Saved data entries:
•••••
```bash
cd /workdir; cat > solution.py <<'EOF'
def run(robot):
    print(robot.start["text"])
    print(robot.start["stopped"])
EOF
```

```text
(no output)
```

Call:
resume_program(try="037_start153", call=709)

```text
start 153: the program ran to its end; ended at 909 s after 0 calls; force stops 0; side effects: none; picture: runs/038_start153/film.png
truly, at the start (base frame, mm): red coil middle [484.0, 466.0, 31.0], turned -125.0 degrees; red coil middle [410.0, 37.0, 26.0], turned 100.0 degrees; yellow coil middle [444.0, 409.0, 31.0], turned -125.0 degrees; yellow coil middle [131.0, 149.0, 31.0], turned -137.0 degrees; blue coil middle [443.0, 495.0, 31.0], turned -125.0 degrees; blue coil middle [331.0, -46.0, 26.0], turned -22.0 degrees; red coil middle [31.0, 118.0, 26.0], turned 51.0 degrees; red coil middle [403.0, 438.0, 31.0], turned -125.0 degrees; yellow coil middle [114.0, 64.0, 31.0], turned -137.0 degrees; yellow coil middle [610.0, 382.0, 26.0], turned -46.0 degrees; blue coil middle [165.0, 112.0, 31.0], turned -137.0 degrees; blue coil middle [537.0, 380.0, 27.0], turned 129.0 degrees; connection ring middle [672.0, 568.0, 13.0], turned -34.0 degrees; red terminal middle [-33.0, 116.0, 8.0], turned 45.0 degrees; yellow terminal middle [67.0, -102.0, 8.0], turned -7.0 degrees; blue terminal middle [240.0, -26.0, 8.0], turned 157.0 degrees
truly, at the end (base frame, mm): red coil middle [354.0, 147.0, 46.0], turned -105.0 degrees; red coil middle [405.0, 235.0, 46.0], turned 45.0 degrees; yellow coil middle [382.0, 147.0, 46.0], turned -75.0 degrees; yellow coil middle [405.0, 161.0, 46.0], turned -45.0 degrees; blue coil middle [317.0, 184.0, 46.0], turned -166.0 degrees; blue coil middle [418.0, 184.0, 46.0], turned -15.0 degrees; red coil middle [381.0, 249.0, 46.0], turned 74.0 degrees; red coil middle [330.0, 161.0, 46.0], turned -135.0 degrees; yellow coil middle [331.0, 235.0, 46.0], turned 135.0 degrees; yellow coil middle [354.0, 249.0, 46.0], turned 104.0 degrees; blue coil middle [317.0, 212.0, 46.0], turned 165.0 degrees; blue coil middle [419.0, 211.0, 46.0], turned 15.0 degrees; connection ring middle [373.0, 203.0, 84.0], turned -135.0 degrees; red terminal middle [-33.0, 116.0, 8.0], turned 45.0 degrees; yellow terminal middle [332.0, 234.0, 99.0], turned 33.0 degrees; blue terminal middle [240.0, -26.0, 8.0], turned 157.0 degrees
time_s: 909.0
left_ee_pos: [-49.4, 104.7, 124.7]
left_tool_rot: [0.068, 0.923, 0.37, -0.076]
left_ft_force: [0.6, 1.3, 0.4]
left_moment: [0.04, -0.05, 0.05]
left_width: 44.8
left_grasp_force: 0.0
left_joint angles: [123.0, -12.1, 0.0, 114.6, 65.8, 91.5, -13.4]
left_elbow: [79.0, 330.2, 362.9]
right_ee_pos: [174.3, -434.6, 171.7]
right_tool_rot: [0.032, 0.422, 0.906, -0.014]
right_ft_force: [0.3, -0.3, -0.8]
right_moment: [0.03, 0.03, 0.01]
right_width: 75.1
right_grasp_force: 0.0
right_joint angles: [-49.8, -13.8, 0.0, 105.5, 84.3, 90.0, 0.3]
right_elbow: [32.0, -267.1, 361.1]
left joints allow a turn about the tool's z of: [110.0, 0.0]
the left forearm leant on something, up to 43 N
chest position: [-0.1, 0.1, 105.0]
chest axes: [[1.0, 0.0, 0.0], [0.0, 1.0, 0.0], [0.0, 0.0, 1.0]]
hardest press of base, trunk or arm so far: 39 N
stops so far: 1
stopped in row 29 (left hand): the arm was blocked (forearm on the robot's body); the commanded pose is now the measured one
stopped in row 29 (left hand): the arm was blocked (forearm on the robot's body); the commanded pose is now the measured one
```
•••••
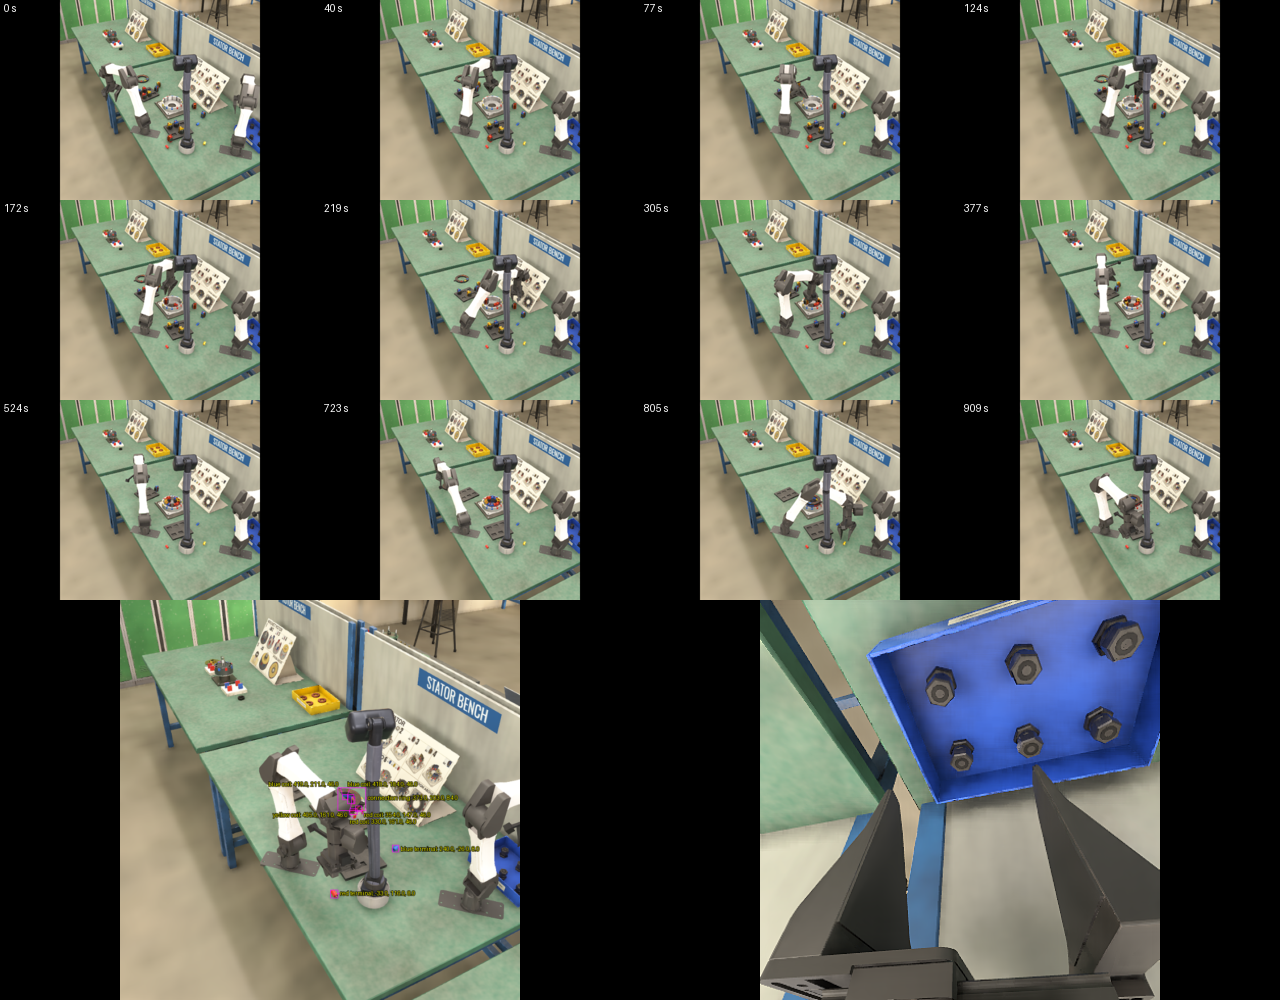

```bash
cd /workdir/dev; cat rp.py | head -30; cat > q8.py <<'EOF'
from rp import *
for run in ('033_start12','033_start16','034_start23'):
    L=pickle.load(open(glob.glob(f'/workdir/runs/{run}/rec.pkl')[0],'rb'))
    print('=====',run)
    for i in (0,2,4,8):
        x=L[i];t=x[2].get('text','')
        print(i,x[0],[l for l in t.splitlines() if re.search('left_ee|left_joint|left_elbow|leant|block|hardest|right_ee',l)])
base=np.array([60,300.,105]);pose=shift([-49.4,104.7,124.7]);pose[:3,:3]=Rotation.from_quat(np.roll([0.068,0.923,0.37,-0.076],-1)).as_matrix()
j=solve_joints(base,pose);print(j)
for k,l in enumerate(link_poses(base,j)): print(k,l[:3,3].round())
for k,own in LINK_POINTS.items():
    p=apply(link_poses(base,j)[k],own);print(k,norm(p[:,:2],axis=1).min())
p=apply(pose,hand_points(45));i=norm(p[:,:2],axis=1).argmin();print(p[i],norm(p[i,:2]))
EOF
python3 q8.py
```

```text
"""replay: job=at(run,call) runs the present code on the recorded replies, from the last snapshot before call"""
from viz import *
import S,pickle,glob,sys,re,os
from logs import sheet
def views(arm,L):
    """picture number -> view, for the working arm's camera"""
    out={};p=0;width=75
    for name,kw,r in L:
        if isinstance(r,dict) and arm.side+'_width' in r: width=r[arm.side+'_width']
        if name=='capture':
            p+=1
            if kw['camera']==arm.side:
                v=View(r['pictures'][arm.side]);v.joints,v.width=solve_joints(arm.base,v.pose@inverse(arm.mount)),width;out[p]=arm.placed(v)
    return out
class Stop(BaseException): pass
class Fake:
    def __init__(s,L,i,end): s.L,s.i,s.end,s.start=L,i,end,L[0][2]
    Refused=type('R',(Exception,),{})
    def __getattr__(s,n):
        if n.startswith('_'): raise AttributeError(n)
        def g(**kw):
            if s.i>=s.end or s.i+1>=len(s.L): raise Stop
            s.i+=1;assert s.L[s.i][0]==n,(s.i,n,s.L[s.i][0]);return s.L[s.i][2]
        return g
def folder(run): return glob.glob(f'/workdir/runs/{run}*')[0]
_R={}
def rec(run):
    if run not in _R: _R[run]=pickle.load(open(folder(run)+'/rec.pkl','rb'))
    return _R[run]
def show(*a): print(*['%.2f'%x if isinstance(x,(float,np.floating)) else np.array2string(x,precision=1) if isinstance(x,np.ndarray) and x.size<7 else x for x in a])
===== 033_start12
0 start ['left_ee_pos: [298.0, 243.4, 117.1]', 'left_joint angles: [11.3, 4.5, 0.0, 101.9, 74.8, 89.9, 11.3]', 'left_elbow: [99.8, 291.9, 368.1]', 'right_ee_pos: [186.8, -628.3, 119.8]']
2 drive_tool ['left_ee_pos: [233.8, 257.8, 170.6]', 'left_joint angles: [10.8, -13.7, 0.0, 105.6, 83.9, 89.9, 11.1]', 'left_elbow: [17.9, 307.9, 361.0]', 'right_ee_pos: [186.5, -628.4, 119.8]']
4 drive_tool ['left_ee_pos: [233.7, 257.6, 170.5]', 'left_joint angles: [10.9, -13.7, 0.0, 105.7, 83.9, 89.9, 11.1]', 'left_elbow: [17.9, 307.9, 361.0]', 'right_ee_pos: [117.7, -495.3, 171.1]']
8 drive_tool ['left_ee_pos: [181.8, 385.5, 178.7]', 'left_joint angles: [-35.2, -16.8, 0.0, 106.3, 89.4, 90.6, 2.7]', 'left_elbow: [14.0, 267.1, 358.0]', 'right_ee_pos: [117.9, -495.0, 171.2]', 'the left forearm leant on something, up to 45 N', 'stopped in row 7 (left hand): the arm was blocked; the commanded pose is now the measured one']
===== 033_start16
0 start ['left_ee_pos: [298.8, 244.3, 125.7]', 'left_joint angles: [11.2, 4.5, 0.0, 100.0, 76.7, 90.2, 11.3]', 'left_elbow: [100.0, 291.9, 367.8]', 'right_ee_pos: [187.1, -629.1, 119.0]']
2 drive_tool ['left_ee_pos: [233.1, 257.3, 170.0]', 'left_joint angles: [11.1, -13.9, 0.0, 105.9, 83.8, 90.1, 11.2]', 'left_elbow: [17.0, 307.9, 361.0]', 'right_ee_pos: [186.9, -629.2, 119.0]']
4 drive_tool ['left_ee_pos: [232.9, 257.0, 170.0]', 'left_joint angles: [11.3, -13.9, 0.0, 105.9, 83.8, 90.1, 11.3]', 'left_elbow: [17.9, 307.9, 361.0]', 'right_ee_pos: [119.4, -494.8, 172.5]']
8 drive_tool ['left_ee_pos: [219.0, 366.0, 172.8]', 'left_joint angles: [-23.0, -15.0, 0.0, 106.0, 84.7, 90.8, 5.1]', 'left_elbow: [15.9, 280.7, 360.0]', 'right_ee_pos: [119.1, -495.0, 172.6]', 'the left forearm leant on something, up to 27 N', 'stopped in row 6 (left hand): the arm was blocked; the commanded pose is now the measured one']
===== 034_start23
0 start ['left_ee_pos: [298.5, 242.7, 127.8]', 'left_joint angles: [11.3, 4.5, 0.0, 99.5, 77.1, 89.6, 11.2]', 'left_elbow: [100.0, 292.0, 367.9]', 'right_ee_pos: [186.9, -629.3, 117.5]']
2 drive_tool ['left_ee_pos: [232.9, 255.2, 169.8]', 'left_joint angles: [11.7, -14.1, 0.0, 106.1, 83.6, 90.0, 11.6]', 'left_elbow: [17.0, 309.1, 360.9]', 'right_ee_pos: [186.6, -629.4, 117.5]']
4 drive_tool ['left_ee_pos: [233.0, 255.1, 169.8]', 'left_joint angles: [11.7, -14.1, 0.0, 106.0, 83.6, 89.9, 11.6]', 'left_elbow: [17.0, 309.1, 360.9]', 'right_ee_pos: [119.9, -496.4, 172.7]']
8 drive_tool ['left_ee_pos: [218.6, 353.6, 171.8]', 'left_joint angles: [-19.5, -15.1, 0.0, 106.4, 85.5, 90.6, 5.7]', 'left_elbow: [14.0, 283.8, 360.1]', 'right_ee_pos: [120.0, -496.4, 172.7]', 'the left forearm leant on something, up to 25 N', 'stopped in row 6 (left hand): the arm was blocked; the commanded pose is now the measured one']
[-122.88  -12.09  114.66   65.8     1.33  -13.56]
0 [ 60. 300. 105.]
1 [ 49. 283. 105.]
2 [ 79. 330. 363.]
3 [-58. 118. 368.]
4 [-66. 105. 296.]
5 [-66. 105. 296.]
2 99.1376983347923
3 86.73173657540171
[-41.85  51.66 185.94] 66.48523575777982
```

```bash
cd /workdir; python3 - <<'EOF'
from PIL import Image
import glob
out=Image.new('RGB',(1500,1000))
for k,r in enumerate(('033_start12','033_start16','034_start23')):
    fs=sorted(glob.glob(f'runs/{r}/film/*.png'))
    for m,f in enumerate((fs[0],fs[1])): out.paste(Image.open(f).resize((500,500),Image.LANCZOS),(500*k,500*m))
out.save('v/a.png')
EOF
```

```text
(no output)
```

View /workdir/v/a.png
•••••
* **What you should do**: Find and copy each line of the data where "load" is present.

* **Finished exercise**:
    L=pickle.load(open(glob.glob(f'/workdir/runs/{run}/rec.pkl')[0],'rb'))
    if run not in _R: _R[run]=pickle.load(open(folder(run)+'/rec.pkl','rb'))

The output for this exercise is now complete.